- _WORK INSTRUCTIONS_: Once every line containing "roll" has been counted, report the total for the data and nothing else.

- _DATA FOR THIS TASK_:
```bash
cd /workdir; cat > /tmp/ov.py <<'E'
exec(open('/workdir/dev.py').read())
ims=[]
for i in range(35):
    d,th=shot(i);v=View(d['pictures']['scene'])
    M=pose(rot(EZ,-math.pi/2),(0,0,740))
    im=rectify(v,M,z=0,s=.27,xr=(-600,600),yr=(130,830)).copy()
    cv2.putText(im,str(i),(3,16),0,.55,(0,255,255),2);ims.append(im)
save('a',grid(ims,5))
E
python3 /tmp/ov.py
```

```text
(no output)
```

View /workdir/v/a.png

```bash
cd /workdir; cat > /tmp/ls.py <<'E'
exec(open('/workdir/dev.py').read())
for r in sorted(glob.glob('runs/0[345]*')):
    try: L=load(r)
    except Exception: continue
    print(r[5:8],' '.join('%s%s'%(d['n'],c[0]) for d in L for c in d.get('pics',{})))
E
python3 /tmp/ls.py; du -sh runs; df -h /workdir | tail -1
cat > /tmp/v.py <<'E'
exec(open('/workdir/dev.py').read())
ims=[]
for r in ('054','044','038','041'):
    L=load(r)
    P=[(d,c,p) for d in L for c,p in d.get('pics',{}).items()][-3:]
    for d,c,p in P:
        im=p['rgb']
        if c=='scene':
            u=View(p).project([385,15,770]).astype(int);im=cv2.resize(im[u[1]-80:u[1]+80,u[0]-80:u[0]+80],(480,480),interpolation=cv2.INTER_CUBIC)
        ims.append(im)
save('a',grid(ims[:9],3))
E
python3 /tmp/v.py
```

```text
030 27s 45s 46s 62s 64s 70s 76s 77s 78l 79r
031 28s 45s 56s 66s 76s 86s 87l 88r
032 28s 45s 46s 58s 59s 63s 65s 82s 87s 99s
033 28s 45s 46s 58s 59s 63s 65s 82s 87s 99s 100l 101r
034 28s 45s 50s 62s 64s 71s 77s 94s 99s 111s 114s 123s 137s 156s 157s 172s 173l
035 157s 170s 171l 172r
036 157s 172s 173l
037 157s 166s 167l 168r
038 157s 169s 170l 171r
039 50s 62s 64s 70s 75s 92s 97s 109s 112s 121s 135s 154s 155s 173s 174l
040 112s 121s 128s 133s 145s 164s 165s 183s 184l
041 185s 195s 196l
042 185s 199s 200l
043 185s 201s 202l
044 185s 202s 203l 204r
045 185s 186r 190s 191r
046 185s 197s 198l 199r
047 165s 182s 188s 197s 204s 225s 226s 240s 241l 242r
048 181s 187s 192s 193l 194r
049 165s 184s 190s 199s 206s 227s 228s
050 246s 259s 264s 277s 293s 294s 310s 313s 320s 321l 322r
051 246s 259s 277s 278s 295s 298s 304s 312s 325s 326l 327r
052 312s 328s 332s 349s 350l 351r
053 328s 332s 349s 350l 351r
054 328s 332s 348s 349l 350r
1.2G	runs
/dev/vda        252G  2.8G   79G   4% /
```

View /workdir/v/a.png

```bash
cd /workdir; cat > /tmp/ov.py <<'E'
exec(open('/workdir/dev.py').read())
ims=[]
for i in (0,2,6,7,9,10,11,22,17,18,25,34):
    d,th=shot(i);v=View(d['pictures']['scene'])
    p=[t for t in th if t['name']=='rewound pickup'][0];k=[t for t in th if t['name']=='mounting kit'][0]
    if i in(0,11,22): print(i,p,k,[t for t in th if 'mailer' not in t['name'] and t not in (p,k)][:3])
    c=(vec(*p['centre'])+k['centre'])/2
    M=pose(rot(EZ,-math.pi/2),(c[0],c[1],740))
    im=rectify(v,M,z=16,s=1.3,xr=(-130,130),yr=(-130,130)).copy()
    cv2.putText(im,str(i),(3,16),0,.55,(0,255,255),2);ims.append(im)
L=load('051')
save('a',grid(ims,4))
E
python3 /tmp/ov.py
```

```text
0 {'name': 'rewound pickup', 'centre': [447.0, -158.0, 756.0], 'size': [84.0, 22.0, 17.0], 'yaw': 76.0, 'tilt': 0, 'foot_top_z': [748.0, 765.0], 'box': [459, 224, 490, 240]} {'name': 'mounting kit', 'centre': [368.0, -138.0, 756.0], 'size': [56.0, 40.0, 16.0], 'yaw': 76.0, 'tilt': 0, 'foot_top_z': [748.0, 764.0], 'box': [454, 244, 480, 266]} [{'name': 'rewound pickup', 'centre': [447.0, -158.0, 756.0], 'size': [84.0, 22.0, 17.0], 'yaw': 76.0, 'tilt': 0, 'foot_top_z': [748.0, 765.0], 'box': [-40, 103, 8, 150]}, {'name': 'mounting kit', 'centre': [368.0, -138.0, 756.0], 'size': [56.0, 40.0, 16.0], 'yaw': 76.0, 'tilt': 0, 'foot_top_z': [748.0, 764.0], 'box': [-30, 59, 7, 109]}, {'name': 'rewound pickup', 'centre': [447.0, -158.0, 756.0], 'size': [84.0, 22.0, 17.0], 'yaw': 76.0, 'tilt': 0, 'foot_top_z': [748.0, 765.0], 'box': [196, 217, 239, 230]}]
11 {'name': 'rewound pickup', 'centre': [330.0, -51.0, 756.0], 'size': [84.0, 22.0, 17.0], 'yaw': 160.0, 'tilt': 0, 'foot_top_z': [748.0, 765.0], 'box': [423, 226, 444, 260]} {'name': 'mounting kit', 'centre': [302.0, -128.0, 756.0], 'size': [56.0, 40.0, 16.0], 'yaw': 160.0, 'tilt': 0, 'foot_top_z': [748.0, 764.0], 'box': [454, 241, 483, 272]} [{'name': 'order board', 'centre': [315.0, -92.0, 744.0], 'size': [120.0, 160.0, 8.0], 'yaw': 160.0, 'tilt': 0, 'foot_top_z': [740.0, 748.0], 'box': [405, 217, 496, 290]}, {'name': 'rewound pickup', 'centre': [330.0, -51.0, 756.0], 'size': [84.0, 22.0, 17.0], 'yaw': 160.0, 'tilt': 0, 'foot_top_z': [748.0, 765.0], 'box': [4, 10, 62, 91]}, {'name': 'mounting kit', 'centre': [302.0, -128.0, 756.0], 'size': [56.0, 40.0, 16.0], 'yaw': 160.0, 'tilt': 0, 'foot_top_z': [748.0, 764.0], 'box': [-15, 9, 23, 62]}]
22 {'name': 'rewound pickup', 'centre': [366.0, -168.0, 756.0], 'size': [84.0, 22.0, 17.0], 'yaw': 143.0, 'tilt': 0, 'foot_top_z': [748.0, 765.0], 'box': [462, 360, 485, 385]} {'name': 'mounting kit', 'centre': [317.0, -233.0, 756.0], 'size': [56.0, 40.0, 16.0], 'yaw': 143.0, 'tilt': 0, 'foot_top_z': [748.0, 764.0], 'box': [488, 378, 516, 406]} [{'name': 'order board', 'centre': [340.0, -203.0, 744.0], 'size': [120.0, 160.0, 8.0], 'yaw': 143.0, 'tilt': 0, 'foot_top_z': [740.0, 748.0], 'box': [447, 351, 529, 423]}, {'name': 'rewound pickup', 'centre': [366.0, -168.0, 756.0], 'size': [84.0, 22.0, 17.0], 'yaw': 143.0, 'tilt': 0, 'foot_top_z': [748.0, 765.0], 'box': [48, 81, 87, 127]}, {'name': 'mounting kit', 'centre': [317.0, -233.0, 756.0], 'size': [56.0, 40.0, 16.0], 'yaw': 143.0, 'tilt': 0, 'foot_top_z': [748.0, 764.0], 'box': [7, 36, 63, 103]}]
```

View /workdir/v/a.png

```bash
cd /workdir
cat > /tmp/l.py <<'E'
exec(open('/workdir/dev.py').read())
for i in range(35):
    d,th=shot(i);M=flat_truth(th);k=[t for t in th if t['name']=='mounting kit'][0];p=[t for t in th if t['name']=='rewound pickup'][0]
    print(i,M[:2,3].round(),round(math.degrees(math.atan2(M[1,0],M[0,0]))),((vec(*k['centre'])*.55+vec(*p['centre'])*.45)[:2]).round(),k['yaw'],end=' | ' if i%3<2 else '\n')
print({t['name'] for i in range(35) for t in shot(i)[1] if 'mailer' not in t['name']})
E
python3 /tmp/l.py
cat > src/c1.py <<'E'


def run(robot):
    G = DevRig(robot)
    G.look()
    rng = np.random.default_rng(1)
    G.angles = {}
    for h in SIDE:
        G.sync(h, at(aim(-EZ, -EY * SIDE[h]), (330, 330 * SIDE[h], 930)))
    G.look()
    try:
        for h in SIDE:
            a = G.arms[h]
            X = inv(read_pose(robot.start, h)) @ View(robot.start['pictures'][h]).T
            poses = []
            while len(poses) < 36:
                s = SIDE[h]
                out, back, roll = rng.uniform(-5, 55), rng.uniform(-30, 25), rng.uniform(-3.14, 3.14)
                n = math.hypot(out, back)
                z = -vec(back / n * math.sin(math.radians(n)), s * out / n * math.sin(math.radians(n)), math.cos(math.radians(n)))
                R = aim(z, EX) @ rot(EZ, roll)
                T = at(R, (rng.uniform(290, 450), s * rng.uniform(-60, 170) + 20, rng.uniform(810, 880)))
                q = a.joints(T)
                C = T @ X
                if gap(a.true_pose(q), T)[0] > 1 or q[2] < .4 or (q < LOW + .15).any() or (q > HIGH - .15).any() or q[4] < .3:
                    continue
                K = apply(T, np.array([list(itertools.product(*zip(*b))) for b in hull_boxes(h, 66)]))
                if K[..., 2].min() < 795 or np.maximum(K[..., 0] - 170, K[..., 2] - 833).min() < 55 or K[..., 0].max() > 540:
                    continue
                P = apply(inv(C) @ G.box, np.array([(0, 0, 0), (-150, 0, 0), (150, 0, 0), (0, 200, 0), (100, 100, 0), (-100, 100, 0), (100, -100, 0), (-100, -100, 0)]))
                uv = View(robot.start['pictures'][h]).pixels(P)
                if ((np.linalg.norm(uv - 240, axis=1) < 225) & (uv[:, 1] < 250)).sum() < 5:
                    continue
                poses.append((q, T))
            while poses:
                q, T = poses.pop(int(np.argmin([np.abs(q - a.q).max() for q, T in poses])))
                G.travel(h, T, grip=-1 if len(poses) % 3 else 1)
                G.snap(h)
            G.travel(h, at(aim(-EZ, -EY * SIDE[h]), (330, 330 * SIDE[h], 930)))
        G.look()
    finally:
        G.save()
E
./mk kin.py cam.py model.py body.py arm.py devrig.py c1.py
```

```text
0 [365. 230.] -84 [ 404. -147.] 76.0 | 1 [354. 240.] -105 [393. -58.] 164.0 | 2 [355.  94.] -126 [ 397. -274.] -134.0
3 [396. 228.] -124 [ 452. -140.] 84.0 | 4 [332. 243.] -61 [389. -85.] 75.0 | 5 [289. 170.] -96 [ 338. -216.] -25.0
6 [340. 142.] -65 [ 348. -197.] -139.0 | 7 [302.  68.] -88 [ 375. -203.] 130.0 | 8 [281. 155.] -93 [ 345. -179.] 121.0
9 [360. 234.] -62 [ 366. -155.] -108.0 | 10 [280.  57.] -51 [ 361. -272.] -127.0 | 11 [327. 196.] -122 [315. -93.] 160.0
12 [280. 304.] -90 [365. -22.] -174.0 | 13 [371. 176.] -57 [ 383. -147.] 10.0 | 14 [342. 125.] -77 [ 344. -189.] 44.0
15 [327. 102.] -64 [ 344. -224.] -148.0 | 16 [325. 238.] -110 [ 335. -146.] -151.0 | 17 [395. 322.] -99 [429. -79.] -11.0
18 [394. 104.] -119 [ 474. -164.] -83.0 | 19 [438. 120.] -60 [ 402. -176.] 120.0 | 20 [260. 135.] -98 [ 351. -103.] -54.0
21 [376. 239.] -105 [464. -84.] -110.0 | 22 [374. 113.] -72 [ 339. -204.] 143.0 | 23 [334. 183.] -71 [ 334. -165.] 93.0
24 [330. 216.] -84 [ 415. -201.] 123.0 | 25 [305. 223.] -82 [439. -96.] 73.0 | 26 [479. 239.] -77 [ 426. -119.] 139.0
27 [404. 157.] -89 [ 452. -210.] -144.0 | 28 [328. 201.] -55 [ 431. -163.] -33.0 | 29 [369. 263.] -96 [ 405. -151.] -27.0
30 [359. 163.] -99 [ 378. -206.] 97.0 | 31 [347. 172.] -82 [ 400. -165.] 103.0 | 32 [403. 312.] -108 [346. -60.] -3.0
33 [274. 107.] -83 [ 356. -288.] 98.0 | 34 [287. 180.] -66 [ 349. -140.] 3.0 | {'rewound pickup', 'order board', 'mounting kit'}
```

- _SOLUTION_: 2